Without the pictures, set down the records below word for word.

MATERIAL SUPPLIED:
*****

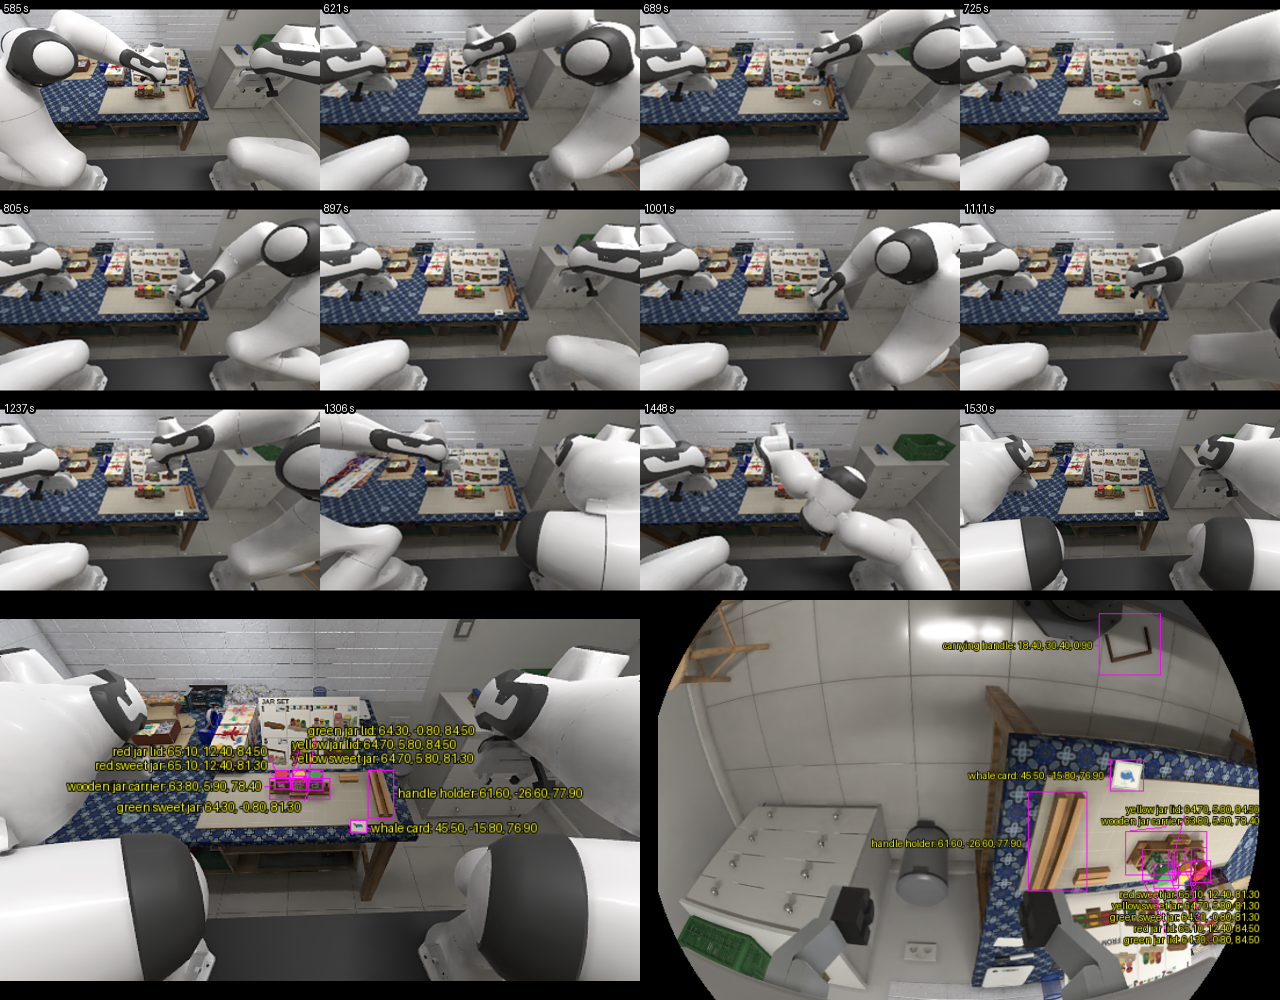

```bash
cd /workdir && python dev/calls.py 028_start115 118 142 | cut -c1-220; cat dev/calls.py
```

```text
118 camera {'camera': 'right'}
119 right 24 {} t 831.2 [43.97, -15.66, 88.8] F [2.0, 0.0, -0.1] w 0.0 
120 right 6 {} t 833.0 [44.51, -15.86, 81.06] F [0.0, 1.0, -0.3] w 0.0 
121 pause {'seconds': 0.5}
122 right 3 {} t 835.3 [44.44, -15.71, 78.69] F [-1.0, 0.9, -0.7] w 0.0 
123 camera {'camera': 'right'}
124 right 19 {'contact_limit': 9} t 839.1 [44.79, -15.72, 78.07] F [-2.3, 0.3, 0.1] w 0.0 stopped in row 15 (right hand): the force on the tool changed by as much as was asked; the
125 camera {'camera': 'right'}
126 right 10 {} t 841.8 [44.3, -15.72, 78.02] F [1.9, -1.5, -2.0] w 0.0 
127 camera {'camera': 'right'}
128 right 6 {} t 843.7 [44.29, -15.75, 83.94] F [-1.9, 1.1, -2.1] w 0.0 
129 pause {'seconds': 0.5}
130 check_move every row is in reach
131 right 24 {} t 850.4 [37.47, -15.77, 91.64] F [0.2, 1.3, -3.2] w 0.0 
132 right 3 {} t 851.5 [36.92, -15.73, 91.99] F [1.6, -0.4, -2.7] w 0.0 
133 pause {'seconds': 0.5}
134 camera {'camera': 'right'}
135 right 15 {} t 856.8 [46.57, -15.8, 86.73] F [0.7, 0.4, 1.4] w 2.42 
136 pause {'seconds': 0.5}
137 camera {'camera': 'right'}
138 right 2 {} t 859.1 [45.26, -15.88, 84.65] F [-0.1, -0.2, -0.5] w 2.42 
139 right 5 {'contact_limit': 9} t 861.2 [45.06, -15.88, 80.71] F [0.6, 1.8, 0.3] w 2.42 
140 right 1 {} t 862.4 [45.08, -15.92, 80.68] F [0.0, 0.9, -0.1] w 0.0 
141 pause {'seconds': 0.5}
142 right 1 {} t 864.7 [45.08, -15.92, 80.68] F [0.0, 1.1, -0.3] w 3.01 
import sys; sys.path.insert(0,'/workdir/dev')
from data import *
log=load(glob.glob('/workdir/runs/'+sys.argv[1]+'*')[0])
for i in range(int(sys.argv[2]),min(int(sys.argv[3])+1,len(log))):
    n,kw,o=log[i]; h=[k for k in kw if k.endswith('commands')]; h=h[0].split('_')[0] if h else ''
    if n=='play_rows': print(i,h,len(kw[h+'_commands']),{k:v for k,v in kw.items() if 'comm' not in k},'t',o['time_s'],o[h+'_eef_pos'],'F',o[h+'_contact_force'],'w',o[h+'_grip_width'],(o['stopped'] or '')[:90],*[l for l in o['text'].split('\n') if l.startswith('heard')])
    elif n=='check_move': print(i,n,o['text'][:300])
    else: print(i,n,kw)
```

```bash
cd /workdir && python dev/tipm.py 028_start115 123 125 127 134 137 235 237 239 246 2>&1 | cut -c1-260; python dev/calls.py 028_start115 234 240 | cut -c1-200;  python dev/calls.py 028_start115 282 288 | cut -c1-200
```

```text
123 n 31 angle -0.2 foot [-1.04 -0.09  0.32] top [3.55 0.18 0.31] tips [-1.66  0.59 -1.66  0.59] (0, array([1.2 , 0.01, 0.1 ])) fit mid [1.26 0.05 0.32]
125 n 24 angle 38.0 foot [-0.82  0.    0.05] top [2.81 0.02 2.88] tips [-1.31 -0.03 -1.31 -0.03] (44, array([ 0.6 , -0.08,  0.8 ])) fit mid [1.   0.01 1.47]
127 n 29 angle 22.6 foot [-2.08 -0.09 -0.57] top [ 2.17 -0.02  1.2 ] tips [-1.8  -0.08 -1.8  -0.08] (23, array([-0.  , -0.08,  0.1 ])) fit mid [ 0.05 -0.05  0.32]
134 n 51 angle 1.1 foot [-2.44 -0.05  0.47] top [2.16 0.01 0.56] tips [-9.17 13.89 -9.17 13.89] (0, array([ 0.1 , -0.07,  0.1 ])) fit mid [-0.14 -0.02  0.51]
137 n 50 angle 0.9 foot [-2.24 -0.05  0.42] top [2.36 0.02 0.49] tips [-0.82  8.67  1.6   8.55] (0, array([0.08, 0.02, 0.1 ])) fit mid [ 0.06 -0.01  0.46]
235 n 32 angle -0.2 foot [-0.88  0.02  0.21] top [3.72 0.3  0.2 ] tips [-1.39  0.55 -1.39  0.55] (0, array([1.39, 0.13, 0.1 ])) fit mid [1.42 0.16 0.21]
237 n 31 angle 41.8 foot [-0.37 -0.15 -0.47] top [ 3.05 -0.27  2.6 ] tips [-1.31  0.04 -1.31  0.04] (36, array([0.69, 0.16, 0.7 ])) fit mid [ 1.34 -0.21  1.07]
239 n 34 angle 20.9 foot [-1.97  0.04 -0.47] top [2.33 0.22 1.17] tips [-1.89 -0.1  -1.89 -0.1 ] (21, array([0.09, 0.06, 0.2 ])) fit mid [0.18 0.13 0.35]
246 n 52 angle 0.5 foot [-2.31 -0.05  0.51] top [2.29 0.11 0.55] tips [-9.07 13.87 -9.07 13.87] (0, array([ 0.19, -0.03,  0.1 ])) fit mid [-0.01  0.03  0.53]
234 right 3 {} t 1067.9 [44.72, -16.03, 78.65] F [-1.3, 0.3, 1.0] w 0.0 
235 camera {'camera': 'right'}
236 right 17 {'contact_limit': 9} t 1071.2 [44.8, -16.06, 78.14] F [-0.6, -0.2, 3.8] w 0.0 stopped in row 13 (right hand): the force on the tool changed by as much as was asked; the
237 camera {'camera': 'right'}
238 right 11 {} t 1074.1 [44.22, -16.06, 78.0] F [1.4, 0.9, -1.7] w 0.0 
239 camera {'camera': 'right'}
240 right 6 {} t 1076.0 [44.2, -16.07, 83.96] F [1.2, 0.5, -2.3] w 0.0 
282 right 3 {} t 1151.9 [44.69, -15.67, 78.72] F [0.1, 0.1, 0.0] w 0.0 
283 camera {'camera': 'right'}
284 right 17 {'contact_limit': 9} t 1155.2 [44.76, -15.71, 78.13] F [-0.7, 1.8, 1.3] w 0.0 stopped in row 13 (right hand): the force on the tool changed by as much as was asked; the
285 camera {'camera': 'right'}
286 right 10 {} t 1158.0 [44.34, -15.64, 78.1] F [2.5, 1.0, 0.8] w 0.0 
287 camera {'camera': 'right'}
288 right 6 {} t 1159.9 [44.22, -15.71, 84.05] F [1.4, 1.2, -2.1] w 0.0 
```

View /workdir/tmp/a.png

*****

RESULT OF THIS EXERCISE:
```bash
cd /workdir && python dev/calls.py 028_start115 118 142 | cut -c1-220; cat dev/calls.py
```

```text
118 camera {'camera': 'right'}
119 right 24 {} t 831.2 [43.97, -15.66, 88.8] F [2.0, 0.0, -0.1] w 0.0 
120 right 6 {} t 833.0 [44.51, -15.86, 81.06] F [0.0, 1.0, -0.3] w 0.0 
121 pause {'seconds': 0.5}
122 right 3 {} t 835.3 [44.44, -15.71, 78.69] F [-1.0, 0.9, -0.7] w 0.0 
123 camera {'camera': 'right'}
124 right 19 {'contact_limit': 9} t 839.1 [44.79, -15.72, 78.07] F [-2.3, 0.3, 0.1] w 0.0 stopped in row 15 (right hand): the force on the tool changed by as much as was asked; the
125 camera {'camera': 'right'}
126 right 10 {} t 841.8 [44.3, -15.72, 78.02] F [1.9, -1.5, -2.0] w 0.0 
127 camera {'camera': 'right'}
128 right 6 {} t 843.7 [44.29, -15.75, 83.94] F [-1.9, 1.1, -2.1] w 0.0 
129 pause {'seconds': 0.5}
130 check_move every row is in reach
131 right 24 {} t 850.4 [37.47, -15.77, 91.64] F [0.2, 1.3, -3.2] w 0.0 
132 right 3 {} t 851.5 [36.92, -15.73, 91.99] F [1.6, -0.4, -2.7] w 0.0 
133 pause {'seconds': 0.5}
134 camera {'camera': 'right'}
135 right 15 {} t 856.8 [46.57, -15.8, 86.73] F [0.7, 0.4, 1.4] w 2.42 
136 pause {'seconds': 0.5}
137 camera {'camera': 'right'}
138 right 2 {} t 859.1 [45.26, -15.88, 84.65] F [-0.1, -0.2, -0.5] w 2.42 
139 right 5 {'contact_limit': 9} t 861.2 [45.06, -15.88, 80.71] F [0.6, 1.8, 0.3] w 2.42 
140 right 1 {} t 862.4 [45.08, -15.92, 80.68] F [0.0, 0.9, -0.1] w 0.0 
141 pause {'seconds': 0.5}
142 right 1 {} t 864.7 [45.08, -15.92, 80.68] F [0.0, 1.1, -0.3] w 3.01 
import sys; sys.path.insert(0,'/workdir/dev')
from data import *
log=load(glob.glob('/workdir/runs/'+sys.argv[1]+'*')[0])
for i in range(int(sys.argv[2]),min(int(sys.argv[3])+1,len(log))):
    n,kw,o=log[i]; h=[k for k in kw if k.endswith('commands')]; h=h[0].split('_')[0] if h else ''
    if n=='play_rows': print(i,h,len(kw[h+'_commands']),{k:v for k,v in kw.items() if 'comm' not in k},'t',o['time_s'],o[h+'_eef_pos'],'F',o[h+'_contact_force'],'w',o[h+'_grip_width'],(o['stopped'] or '')[:90],*[l for l in o['text'].split('\n') if l.startswith('heard')])
    elif n=='check_move': print(i,n,o['text'][:300])
    else: print(i,n,kw)
```

```bash
cd /workdir && python dev/tipm.py 028_start115 123 125 127 134 137 235 237 239 246 2>&1 | cut -c1-260; python dev/calls.py 028_start115 234 240 | cut -c1-200;  python dev/calls.py 028_start115 282 288 | cut -c1-200
```

```text
123 n 31 angle -0.2 foot [-1.04 -0.09  0.32] top [3.55 0.18 0.31] tips [-1.66  0.59 -1.66  0.59] (0, array([1.2 , 0.01, 0.1 ])) fit mid [1.26 0.05 0.32]
125 n 24 angle 38.0 foot [-0.82  0.    0.05] top [2.81 0.02 2.88] tips [-1.31 -0.03 -1.31 -0.03] (44, array([ 0.6 , -0.08,  0.8 ])) fit mid [1.   0.01 1.47]
127 n 29 angle 22.6 foot [-2.08 -0.09 -0.57] top [ 2.17 -0.02  1.2 ] tips [-1.8  -0.08 -1.8  -0.08] (23, array([-0.  , -0.08,  0.1 ])) fit mid [ 0.05 -0.05  0.32]
134 n 51 angle 1.1 foot [-2.44 -0.05  0.47] top [2.16 0.01 0.56] tips [-9.17 13.89 -9.17 13.89] (0, array([ 0.1 , -0.07,  0.1 ])) fit mid [-0.14 -0.02  0.51]
137 n 50 angle 0.9 foot [-2.24 -0.05  0.42] top [2.36 0.02 0.49] tips [-0.82  8.67  1.6   8.55] (0, array([0.08, 0.02, 0.1 ])) fit mid [ 0.06 -0.01  0.46]
235 n 32 angle -0.2 foot [-0.88  0.02  0.21] top [3.72 0.3  0.2 ] tips [-1.39  0.55 -1.39  0.55] (0, array([1.39, 0.13, 0.1 ])) fit mid [1.42 0.16 0.21]
237 n 31 angle 41.8 foot [-0.37 -0.15 -0.47] top [ 3.05 -0.27  2.6 ] tips [-1.31  0.04 -1.31  0.04] (36, array([0.69, 0.16, 0.7 ])) fit mid [ 1.34 -0.21  1.07]
239 n 34 angle 20.9 foot [-1.97  0.04 -0.47] top [2.33 0.22 1.17] tips [-1.89 -0.1  -1.89 -0.1 ] (21, array([0.09, 0.06, 0.2 ])) fit mid [0.18 0.13 0.35]
246 n 52 angle 0.5 foot [-2.31 -0.05  0.51] top [2.29 0.11 0.55] tips [-9.07 13.87 -9.07 13.87] (0, array([ 0.19, -0.03,  0.1 ])) fit mid [-0.01  0.03  0.53]
234 right 3 {} t 1067.9 [44.72, -16.03, 78.65] F [-1.3, 0.3, 1.0] w 0.0 
235 camera {'camera': 'right'}
236 right 17 {'contact_limit': 9} t 1071.2 [44.8, -16.06, 78.14] F [-0.6, -0.2, 3.8] w 0.0 stopped in row 13 (right hand): the force on the tool changed by as much as was asked; the
237 camera {'camera': 'right'}
238 right 11 {} t 1074.1 [44.22, -16.06, 78.0] F [1.4, 0.9, -1.7] w 0.0 
239 camera {'camera': 'right'}
240 right 6 {} t 1076.0 [44.2, -16.07, 83.96] F [1.2, 0.5, -2.3] w 0.0 
282 right 3 {} t 1151.9 [44.69, -15.67, 78.72] F [0.1, 0.1, 0.0] w 0.0 
283 camera {'camera': 'right'}
284 right 17 {'contact_limit': 9} t 1155.2 [44.76, -15.71, 78.13] F [-0.7, 1.8, 1.3] w 0.0 stopped in row 13 (right hand): the force on the tool changed by as much as was asked; the
285 camera {'camera': 'right'}
286 right 10 {} t 1158.0 [44.34, -15.64, 78.1] F [2.5, 1.0, 0.8] w 0.0 
287 camera {'camera': 'right'}
288 right 6 {} t 1159.9 [44.22, -15.71, 84.05] F [1.4, 1.2, -2.1] w 0.0 
```

View /workdir/tmp/a.png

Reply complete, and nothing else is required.